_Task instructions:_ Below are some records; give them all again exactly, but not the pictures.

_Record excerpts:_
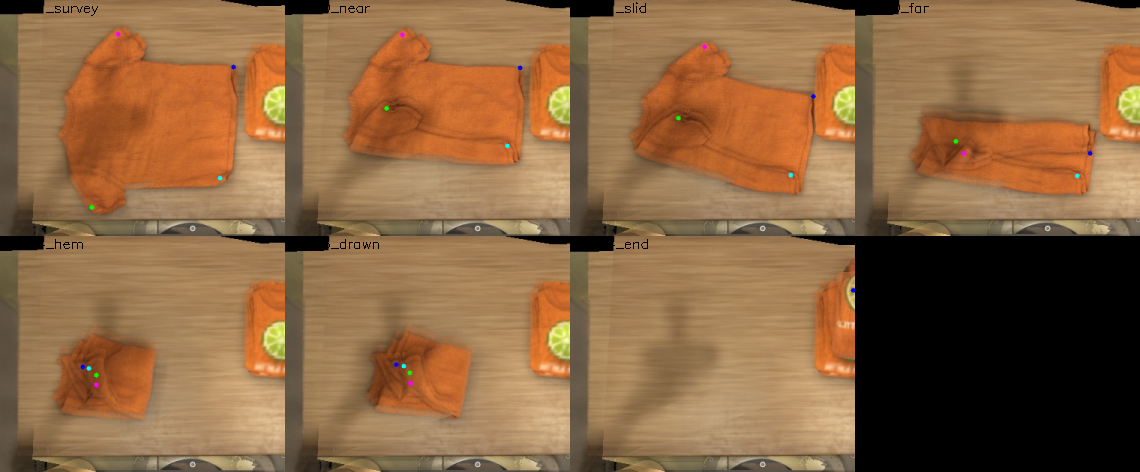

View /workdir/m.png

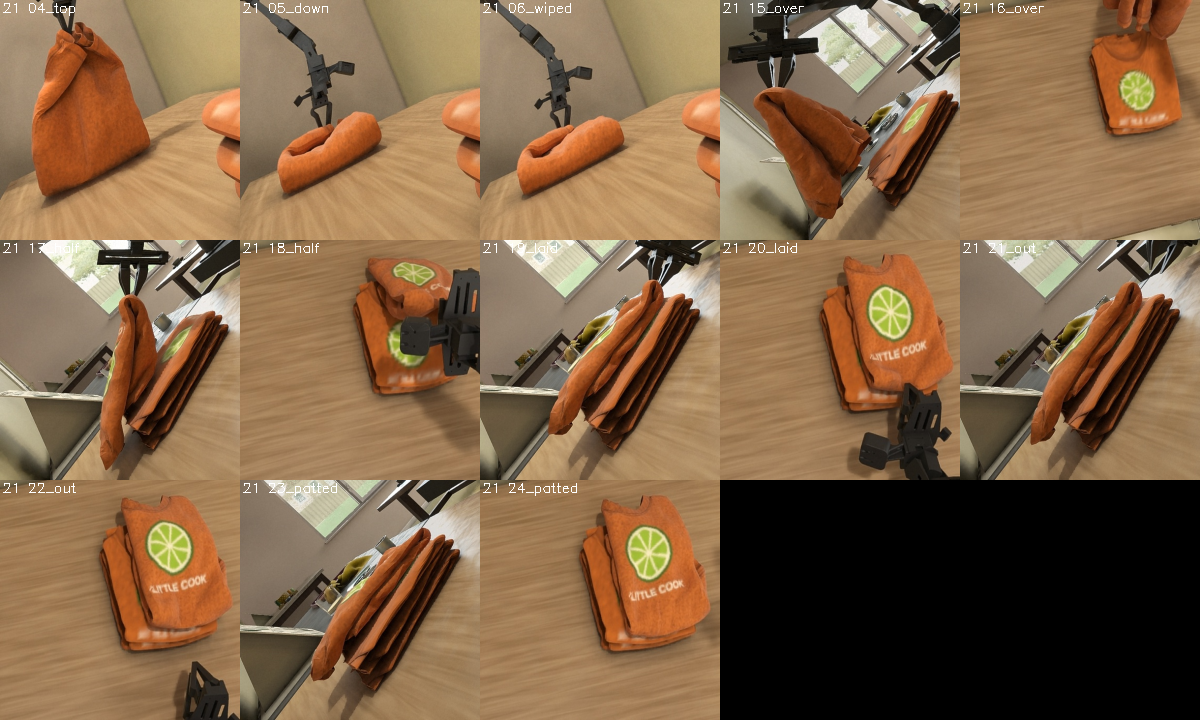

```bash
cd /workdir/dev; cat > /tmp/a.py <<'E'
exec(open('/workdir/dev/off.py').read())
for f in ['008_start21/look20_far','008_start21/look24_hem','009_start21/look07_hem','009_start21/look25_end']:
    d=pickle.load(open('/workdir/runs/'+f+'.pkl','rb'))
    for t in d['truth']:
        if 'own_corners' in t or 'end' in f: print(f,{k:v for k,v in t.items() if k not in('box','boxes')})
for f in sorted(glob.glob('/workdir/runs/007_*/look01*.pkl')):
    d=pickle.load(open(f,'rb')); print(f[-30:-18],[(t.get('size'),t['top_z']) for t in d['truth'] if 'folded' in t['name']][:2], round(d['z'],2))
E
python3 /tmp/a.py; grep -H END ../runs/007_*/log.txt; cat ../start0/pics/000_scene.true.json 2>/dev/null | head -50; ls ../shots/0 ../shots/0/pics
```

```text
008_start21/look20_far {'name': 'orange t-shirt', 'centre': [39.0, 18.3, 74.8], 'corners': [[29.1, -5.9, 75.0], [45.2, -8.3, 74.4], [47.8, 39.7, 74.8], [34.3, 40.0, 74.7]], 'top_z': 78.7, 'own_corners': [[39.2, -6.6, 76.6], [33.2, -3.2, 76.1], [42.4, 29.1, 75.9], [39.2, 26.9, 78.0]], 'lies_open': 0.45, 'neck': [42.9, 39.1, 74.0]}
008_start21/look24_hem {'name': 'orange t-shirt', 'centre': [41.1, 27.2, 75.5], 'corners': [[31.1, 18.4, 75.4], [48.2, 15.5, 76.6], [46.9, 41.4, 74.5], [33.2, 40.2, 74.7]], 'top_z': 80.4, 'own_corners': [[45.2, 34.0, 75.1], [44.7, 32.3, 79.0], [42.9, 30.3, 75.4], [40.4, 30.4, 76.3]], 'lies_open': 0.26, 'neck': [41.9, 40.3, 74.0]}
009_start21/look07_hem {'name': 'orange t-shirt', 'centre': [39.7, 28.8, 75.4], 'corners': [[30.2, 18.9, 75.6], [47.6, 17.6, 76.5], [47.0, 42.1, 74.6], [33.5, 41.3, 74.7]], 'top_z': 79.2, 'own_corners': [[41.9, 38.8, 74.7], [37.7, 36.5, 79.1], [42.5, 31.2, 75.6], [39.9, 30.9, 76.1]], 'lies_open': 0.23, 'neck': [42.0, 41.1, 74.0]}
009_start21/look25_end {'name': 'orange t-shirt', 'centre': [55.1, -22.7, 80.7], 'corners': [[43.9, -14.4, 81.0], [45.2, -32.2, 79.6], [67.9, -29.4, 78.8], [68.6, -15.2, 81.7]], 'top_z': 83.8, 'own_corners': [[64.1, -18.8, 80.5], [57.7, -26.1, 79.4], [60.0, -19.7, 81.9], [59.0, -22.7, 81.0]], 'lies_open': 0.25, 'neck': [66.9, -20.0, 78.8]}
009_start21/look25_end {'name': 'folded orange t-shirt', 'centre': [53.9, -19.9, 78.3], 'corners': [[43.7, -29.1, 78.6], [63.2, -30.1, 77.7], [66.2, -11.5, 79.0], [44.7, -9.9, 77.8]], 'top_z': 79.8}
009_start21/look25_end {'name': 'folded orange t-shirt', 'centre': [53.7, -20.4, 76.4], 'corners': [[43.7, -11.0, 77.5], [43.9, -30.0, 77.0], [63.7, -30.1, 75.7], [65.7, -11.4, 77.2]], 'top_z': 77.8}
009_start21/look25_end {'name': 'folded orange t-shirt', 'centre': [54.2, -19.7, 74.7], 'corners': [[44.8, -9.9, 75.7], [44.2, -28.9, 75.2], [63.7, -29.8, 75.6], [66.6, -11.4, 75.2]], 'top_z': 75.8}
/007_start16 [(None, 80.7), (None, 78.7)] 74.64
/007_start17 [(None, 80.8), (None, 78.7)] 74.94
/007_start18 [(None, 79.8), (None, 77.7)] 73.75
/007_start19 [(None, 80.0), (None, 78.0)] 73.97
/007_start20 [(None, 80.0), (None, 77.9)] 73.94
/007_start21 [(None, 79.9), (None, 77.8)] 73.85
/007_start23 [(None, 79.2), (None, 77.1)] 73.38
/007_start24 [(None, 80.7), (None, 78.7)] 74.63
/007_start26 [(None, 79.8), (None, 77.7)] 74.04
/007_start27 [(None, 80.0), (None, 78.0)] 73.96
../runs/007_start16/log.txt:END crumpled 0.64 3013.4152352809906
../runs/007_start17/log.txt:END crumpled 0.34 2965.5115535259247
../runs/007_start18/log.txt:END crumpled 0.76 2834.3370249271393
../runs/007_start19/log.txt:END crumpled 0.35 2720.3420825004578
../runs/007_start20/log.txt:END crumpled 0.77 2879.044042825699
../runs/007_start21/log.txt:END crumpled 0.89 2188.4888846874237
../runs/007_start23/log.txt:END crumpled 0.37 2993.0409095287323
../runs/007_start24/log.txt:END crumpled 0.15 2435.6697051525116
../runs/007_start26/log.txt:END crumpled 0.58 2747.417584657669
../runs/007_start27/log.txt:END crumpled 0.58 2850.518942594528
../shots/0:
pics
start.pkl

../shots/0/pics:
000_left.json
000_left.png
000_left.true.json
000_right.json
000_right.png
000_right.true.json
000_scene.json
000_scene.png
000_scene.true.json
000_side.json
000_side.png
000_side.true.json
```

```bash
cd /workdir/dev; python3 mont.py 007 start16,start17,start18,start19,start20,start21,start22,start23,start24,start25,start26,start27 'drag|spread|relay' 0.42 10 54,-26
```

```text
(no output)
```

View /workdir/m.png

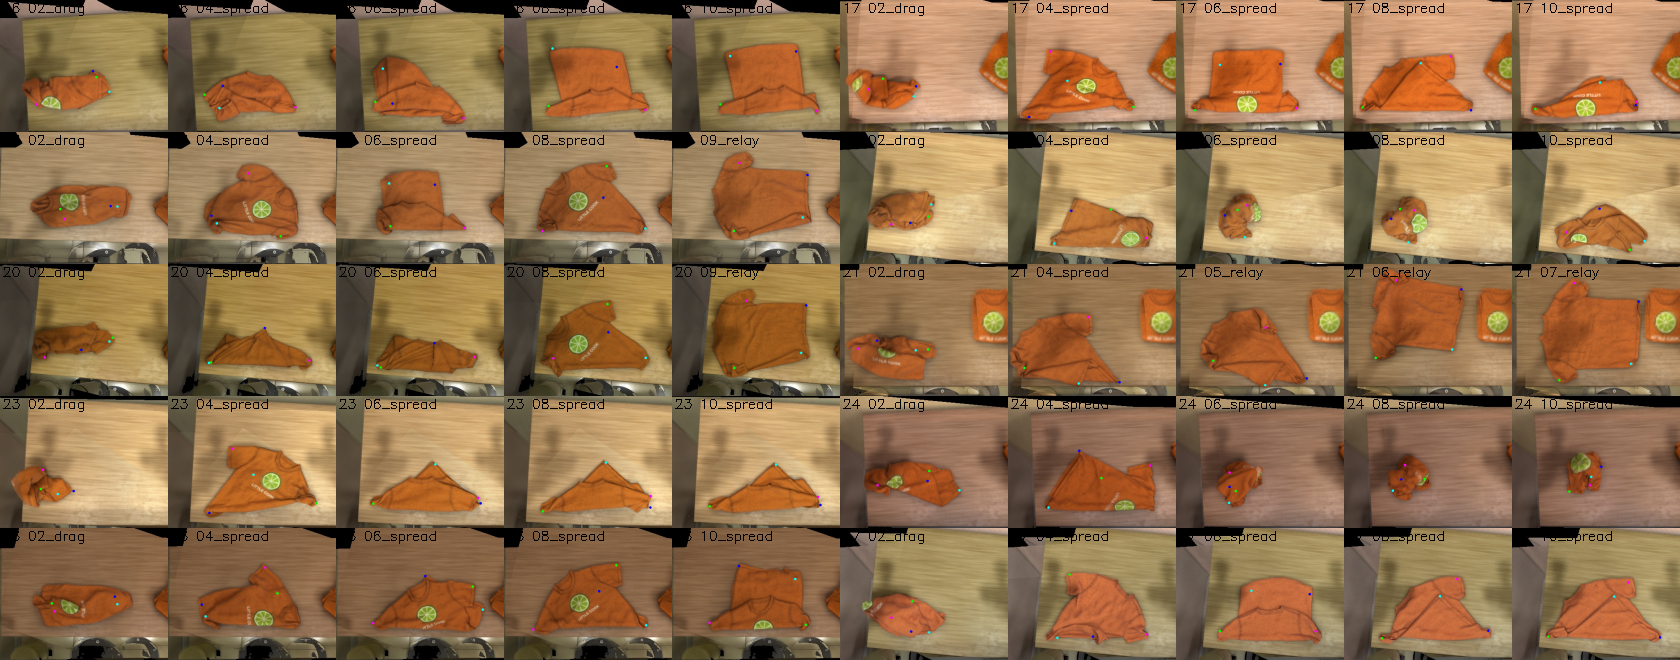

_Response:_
View /workdir/m.png


```bash
cd /workdir/dev; cat > /tmp/a.py <<'E'
exec(open('/workdir/dev/off.py').read())
for f in ['008_start21/look20_far','008_start21/look24_hem','009_start21/look07_hem','009_start21/look25_end']:
    d=pickle.load(open('/workdir/runs/'+f+'.pkl','rb'))
    for t in d['truth']:
        if 'own_corners' in t or 'end' in f: print(f,{k:v for k,v in t.items() if k not in('box','boxes')})
for f in sorted(glob.glob('/workdir/runs/007_*/look01*.pkl')):
    d=pickle.load(open(f,'rb')); print(f[-30:-18],[(t.get('size'),t['top_z']) for t in d['truth'] if 'folded' in t['name']][:2], round(d['z'],2))
E
python3 /tmp/a.py; grep -H END ../runs/007_*/log.txt; cat ../start0/pics/000_scene.true.json 2>/dev/null | head -50; ls ../shots/0 ../shots/0/pics
```

```text
008_start21/look20_far {'name': 'orange t-shirt', 'centre': [39.0, 18.3, 74.8], 'corners': [[29.1, -5.9, 75.0], [45.2, -8.3, 74.4], [47.8, 39.7, 74.8], [34.3, 40.0, 74.7]], 'top_z': 78.7, 'own_corners': [[39.2, -6.6, 76.6], [33.2, -3.2, 76.1], [42.4, 29.1, 75.9], [39.2, 26.9, 78.0]], 'lies_open': 0.45, 'neck': [42.9, 39.1, 74.0]}
008_start21/look24_hem {'name': 'orange t-shirt', 'centre': [41.1, 27.2, 75.5], 'corners': [[31.1, 18.4, 75.4], [48.2, 15.5, 76.6], [46.9, 41.4, 74.5], [33.2, 40.2, 74.7]], 'top_z': 80.4, 'own_corners': [[45.2, 34.0, 75.1], [44.7, 32.3, 79.0], [42.9, 30.3, 75.4], [40.4, 30.4, 76.3]], 'lies_open': 0.26, 'neck': [41.9, 40.3, 74.0]}
009_start21/look07_hem {'name': 'orange t-shirt', 'centre': [39.7, 28.8, 75.4], 'corners': [[30.2, 18.9, 75.6], [47.6, 17.6, 76.5], [47.0, 42.1, 74.6], [33.5, 41.3, 74.7]], 'top_z': 79.2, 'own_corners': [[41.9, 38.8, 74.7], [37.7, 36.5, 79.1], [42.5, 31.2, 75.6], [39.9, 30.9, 76.1]], 'lies_open': 0.23, 'neck': [42.0, 41.1, 74.0]}
009_start21/look25_end {'name': 'orange t-shirt', 'centre': [55.1, -22.7, 80.7], 'corners': [[43.9, -14.4, 81.0], [45.2, -32.2, 79.6], [67.9, -29.4, 78.8], [68.6, -15.2, 81.7]], 'top_z': 83.8, 'own_corners': [[64.1, -18.8, 80.5], [57.7, -26.1, 79.4], [60.0, -19.7, 81.9], [59.0, -22.7, 81.0]], 'lies_open': 0.25, 'neck': [66.9, -20.0, 78.8]}
009_start21/look25_end {'name': 'folded orange t-shirt', 'centre': [53.9, -19.9, 78.3], 'corners': [[43.7, -29.1, 78.6], [63.2, -30.1, 77.7], [66.2, -11.5, 79.0], [44.7, -9.9, 77.8]], 'top_z': 79.8}
009_start21/look25_end {'name': 'folded orange t-shirt', 'centre': [53.7, -20.4, 76.4], 'corners': [[43.7, -11.0, 77.5], [43.9, -30.0, 77.0], [63.7, -30.1, 75.7], [65.7, -11.4, 77.2]], 'top_z': 77.8}
009_start21/look25_end {'name': 'folded orange t-shirt', 'centre': [54.2, -19.7, 74.7], 'corners': [[44.8, -9.9, 75.7], [44.2, -28.9, 75.2], [63.7, -29.8, 75.6], [66.6, -11.4, 75.2]], 'top_z': 75.8}
/007_start16 [(None, 80.7), (None, 78.7)] 74.64
/007_start17 [(None, 80.8), (None, 78.7)] 74.94
/007_start18 [(None, 79.8), (None, 77.7)] 73.75
/007_start19 [(None, 80.0), (None, 78.0)] 73.97
/007_start20 [(None, 80.0), (None, 77.9)] 73.94
/007_start21 [(None, 79.9), (None, 77.8)] 73.85
/007_start23 [(None, 79.2), (None, 77.1)] 73.38
/007_start24 [(None, 80.7), (None, 78.7)] 74.63
/007_start26 [(None, 79.8), (None, 77.7)] 74.04
/007_start27 [(None, 80.0), (None, 78.0)] 73.96
../runs/007_start16/log.txt:END crumpled 0.64 3013.4152352809906
../runs/007_start17/log.txt:END crumpled 0.34 2965.5115535259247
../runs/007_start18/log.txt:END crumpled 0.76 2834.3370249271393
../runs/007_start19/log.txt:END crumpled 0.35 2720.3420825004578
../runs/007_start20/log.txt:END crumpled 0.77 2879.044042825699
../runs/007_start21/log.txt:END crumpled 0.89 2188.4888846874237
../runs/007_start23/log.txt:END crumpled 0.37 2993.0409095287323
../runs/007_start24/log.txt:END crumpled 0.15 2435.6697051525116
../runs/007_start26/log.txt:END crumpled 0.58 2747.417584657669
../runs/007_start27/log.txt:END crumpled 0.58 2850.518942594528
../shots/0:
pics
start.pkl

../shots/0/pics:
000_left.json
000_left.png
000_left.true.json
000_right.json
000_right.png
000_right.true.json
000_scene.json
000_scene.png
000_scene.true.json
000_side.json
000_side.png
000_side.true.json
```

```bash
cd /workdir/dev; python3 mont.py 007 start16,start17,start18,start19,start20,start21,start22,start23,start24,start25,start26,start27 'drag|spread|relay' 0.42 10 54,-26
```

```text
(no output)
```

View /workdir/m.png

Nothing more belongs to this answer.